13:07 - March 11, 2020
Berita ID: 3474025
TEHERAN (IQNA) - Menyusul wabah penyakit corona di Irak, otoritas Irak melarang segala bentuk perkumpulan di kota-kota negara ini, terutama kota-kota ziarah dan atabah suci.

Situs RT melaporkan, komite khusus Crisis Group untuk mencegah penyebaran virus corona di Irak mengatakan dalam sebuah pernyataan: Beberapa minggu setelah penyebaran virus corona di negara itu dan sejumlah rekan senegaranya terjangkit epidemi dan beberapa orang meninggal, otoritas nasional dan moral serta pekerjaan mewajibkan kita agar orang Irak sedari awal selalu mengetahui jumlah orang yang terinfeksi dan meninggal.

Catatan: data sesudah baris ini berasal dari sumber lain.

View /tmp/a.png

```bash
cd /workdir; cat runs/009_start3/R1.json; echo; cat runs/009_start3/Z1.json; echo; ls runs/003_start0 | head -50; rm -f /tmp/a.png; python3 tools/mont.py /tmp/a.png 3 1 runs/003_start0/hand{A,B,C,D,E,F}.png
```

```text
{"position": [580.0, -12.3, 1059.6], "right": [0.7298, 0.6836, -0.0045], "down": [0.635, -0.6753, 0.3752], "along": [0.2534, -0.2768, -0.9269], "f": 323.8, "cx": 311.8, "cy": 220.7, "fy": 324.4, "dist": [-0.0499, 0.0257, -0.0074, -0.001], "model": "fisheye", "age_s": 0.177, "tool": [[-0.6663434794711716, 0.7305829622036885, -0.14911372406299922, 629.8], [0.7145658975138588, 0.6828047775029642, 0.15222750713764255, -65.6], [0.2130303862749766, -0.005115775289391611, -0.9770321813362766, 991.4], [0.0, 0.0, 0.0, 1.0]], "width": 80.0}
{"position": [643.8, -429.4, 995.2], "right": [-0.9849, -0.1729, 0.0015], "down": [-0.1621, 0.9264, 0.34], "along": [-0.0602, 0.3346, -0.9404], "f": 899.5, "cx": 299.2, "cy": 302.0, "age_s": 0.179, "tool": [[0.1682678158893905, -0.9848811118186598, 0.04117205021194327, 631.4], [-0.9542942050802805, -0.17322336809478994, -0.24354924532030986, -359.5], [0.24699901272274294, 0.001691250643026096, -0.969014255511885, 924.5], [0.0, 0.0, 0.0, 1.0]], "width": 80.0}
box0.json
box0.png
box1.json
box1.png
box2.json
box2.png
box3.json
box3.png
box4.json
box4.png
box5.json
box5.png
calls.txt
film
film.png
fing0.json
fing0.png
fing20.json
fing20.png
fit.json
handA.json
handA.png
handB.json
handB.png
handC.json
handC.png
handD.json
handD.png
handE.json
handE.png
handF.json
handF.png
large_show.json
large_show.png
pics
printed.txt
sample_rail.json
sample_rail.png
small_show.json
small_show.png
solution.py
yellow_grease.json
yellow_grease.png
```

Komite ini menambahkan: "Dengan berdasarkan pada resolusi No. 89 tahun 1981, undang-undang umum kesehatan dan RUU WHO, dan meskipun adanya tindakan pencegahan, menyebut kesinambungan pertemuan-pertemuan dengan segala bentuk apapun adalah di antara faktor paling berbahaya untuk penyebaran virus Corona. Karenanya, dengan menekankan pada keputusan sebelumnya, kami telah memerintahkan agar tindakan ini dilanjutkan dan setiap aksi perkumpulan dilarang."

Dalam pernyataan itu ditekankan, Komite Krisis menyetujui pelarangan segala bentuk perkumpulan para peziarah di kota-kota ziarah dan atabah suci untuk mencegah penularan virus corona dan kesehatan sesama warga. Penyelenggaraan semua acara olahraga dan acara juga dilarang, dan warga negara dijustifikasi agar tidak menyelenggarakan segala bentuk acara-acara perayaan gembira, yang menyebabkan terbentuknya perkumpulan.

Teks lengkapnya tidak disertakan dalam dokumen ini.